Oyarzabal juga menunjukkan ketajamannya dengan membuka kemenangan Spanyol. Menerima umpan dari Fermin Lopez, penyerang Real Sociedad itu berhasil menjebol gawang Milinkovic-Savic pada menit ke-16.

Keunggulan 1-0 membuat Spanyol lebih agresif dalam menekan pertahanan Serbia. Hasilnya tidak sia-sia. Oyarzabal kembali mencetak gol yang membuat Spanyol unggul 2-0. Dia mencetak brace setelah menyelesaikan assist dari bek Pau Cubarsi pada menit ke-44.

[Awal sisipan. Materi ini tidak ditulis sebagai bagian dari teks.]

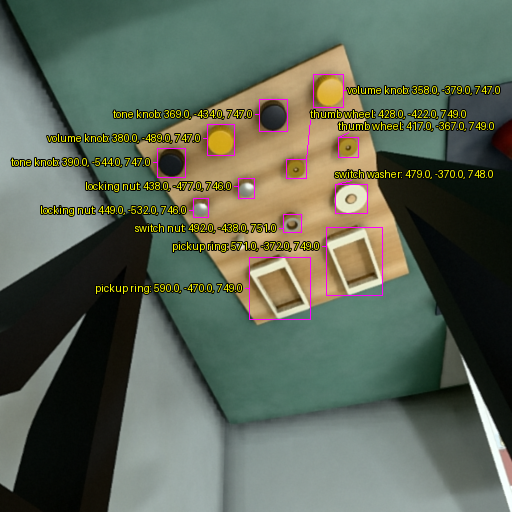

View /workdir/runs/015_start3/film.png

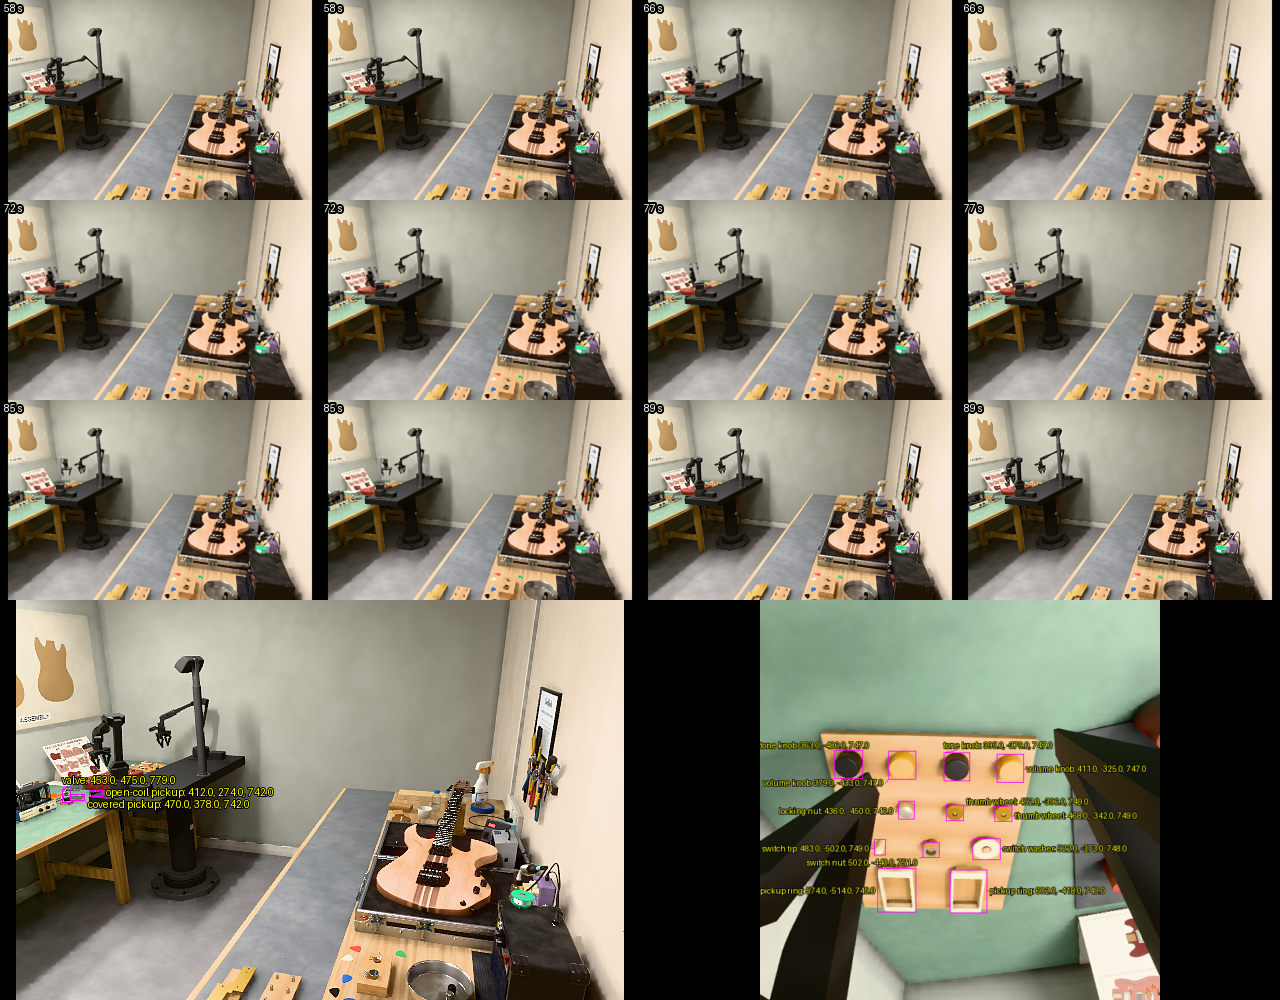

Memasuki babak kedua dengan keunggulan dua gol membuat Spanyol bermain lebih rileks dan menikmati permainan. Namun, mereka tetap mendominasi permainan.

Spanyol harus menunggu hingga menit ke-72 ketika winger Osasuna, Victor Munoz, yang masuk sebagai pemain pengganti, mengatasi kebuntuan. Skornya menjadi 3-0 dan bertahan hingga akhir pertandingan.

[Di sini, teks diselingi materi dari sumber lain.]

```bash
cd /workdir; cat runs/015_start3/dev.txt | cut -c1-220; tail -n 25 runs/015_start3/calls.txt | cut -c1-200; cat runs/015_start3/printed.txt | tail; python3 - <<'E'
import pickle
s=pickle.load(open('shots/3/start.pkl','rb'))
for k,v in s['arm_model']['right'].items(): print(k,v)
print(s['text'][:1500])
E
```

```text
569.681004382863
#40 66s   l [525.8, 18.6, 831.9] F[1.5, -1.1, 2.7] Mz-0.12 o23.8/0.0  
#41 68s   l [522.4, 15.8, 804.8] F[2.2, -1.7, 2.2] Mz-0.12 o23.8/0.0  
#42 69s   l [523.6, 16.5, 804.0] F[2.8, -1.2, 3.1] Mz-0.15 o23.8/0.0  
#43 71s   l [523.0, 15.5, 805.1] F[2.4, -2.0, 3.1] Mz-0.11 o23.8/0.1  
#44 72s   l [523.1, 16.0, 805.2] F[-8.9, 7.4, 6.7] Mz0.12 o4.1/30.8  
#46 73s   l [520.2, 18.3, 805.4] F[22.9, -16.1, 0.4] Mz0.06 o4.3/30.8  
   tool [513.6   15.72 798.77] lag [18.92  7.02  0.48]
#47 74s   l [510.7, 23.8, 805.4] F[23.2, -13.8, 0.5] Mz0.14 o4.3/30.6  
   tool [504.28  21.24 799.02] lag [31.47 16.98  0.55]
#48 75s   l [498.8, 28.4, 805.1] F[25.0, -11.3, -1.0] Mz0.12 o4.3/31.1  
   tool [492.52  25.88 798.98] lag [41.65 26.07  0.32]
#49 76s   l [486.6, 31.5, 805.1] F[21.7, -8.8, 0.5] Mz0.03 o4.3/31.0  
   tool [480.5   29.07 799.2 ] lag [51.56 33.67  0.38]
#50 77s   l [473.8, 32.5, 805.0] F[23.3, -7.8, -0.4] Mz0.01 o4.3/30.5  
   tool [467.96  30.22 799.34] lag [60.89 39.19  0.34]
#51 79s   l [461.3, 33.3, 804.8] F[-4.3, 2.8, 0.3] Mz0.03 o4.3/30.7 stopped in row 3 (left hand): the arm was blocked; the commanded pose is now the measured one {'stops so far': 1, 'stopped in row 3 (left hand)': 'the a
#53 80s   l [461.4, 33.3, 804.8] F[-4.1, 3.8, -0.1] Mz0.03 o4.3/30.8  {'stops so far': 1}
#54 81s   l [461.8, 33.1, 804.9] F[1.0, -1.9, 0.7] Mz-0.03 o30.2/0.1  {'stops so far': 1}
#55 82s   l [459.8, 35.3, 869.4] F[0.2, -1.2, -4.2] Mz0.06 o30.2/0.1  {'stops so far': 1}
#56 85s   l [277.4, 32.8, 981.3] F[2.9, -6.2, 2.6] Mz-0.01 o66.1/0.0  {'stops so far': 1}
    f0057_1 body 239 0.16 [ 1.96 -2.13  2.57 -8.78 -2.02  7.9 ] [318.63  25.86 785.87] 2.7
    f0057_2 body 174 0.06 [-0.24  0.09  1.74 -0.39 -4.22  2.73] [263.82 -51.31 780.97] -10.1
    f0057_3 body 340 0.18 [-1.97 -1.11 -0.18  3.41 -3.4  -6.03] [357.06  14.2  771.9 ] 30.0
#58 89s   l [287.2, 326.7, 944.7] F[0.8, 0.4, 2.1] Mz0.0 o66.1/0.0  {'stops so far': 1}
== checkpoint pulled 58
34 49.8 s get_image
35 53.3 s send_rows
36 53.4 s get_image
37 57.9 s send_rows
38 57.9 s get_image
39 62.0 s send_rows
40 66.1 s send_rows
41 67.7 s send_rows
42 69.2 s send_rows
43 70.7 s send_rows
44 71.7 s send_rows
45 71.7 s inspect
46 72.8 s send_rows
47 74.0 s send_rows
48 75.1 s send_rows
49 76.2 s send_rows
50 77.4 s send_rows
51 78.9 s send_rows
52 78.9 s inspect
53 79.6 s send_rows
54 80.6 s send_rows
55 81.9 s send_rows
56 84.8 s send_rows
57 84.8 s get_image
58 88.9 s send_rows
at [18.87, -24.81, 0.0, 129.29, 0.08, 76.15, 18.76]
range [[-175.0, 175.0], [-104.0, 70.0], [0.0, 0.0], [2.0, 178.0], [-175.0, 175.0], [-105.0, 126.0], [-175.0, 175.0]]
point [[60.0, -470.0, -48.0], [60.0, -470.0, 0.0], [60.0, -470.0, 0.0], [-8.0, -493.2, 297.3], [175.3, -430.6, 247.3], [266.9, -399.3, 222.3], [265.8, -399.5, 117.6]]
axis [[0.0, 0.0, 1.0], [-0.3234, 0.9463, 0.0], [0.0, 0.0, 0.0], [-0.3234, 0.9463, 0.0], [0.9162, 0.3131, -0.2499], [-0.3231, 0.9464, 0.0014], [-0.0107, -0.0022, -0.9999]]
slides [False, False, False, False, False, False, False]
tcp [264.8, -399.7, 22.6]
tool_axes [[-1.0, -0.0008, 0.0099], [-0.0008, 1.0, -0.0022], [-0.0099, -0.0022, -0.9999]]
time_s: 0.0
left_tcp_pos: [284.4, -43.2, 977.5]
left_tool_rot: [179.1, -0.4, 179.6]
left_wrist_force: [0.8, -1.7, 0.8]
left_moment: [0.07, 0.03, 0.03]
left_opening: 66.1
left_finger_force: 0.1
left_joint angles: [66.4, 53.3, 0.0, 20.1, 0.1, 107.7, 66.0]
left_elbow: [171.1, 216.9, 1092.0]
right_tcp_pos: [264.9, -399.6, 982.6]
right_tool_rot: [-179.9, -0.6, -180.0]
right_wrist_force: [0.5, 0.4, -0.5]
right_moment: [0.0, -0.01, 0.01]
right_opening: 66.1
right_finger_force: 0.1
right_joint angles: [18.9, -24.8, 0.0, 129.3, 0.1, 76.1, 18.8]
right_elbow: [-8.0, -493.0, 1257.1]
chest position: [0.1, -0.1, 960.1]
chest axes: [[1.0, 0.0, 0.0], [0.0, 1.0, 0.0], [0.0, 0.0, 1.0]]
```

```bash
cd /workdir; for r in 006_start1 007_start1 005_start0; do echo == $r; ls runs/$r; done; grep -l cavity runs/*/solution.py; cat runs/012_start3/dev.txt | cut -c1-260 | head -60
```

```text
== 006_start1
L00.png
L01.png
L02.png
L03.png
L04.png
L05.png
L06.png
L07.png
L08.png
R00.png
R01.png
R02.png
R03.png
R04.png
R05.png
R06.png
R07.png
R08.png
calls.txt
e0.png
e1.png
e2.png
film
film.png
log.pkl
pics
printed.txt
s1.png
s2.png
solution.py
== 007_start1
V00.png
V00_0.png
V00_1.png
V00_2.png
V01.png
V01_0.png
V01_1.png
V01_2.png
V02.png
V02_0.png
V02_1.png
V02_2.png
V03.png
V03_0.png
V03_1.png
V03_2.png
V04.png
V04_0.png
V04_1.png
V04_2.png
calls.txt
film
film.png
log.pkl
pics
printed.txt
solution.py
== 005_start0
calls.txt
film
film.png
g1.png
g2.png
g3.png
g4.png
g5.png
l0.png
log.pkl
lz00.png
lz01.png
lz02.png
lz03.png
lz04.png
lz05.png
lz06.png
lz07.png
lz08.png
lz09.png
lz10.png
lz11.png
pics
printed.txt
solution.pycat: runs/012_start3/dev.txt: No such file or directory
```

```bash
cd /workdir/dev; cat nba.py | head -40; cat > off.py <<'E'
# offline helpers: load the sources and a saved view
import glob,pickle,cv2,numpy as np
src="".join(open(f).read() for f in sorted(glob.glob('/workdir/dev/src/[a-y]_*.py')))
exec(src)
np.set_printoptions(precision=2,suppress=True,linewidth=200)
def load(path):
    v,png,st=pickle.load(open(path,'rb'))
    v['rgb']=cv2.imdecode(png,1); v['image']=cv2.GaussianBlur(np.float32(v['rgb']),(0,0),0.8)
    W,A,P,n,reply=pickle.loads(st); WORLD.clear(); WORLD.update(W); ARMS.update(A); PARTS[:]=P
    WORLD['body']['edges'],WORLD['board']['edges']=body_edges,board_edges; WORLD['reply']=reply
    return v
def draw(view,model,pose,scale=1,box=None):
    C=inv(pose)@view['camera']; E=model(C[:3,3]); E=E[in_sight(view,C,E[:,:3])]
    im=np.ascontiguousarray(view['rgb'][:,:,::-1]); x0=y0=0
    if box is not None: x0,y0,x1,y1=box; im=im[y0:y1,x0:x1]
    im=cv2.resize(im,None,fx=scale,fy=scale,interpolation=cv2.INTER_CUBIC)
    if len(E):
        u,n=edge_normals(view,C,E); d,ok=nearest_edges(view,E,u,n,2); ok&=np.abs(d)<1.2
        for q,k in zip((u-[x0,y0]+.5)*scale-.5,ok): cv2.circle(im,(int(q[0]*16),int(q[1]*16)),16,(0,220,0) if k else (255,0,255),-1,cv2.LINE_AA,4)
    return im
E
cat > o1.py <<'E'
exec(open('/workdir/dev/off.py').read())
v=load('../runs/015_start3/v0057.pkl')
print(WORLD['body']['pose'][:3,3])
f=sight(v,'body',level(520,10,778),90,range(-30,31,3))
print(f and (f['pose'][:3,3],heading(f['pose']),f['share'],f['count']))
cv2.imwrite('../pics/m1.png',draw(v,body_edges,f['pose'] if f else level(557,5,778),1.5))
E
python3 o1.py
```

De la Fuente juga menunjukkan kepuasan dengan kinerja tim. Terlebih lagi, mereka mampu menang dengan meyakinkan ketika menghadapi lawan yang tidak mudah. Dia mengakui bahwa permainan Serbia berubah menjadi lebih baik dibandingkan saat kedua tim bertemu di Liga Bangsa-Bangsa.

“Dekatnya pendekatan mereka dibandingkan dengan saat mereka bertemu di Liga Bangsa-Bangsa beberapa bulan yang lalu. Saya suka karakter dan gagasan [Pelatih Serbia Veljko] Paunovic dengan segera membawa keluar pemain terbaiknya. Saya menghormatinya dan berharap kesuksesan baginya,” kata De la Fuente kepada Marca.

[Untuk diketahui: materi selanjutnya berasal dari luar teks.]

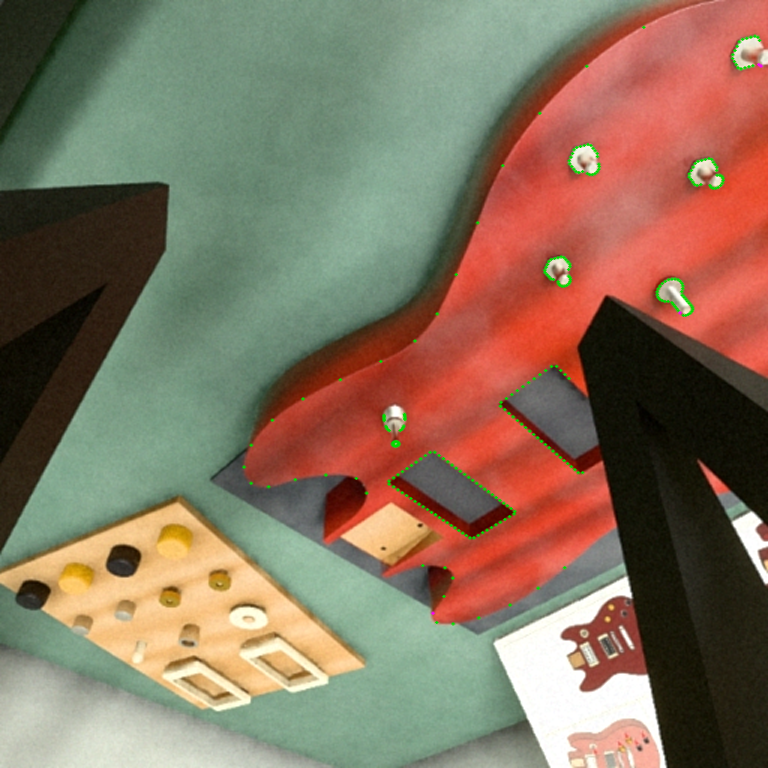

De la Fuente juga memuji Oyarzabal yang mengatasi masalah barisan depan Spanyol. Menurutnya, penampilan Oyarzabal membantah tuduhan bahwa Spanyol tidak memiliki penyerang dengan naluri pembunuh.

“Kita sepertinya tidak bisa menghargai talenta pemain lokal. Ketika orang mengatakan kita tidak memiliki lagi penyerang pembunuh, tetapi sebenarnya kita memiliki banyak penyerang dan bukan hanya Mikel. Dia jelas pemain kelas dunia,” katanya.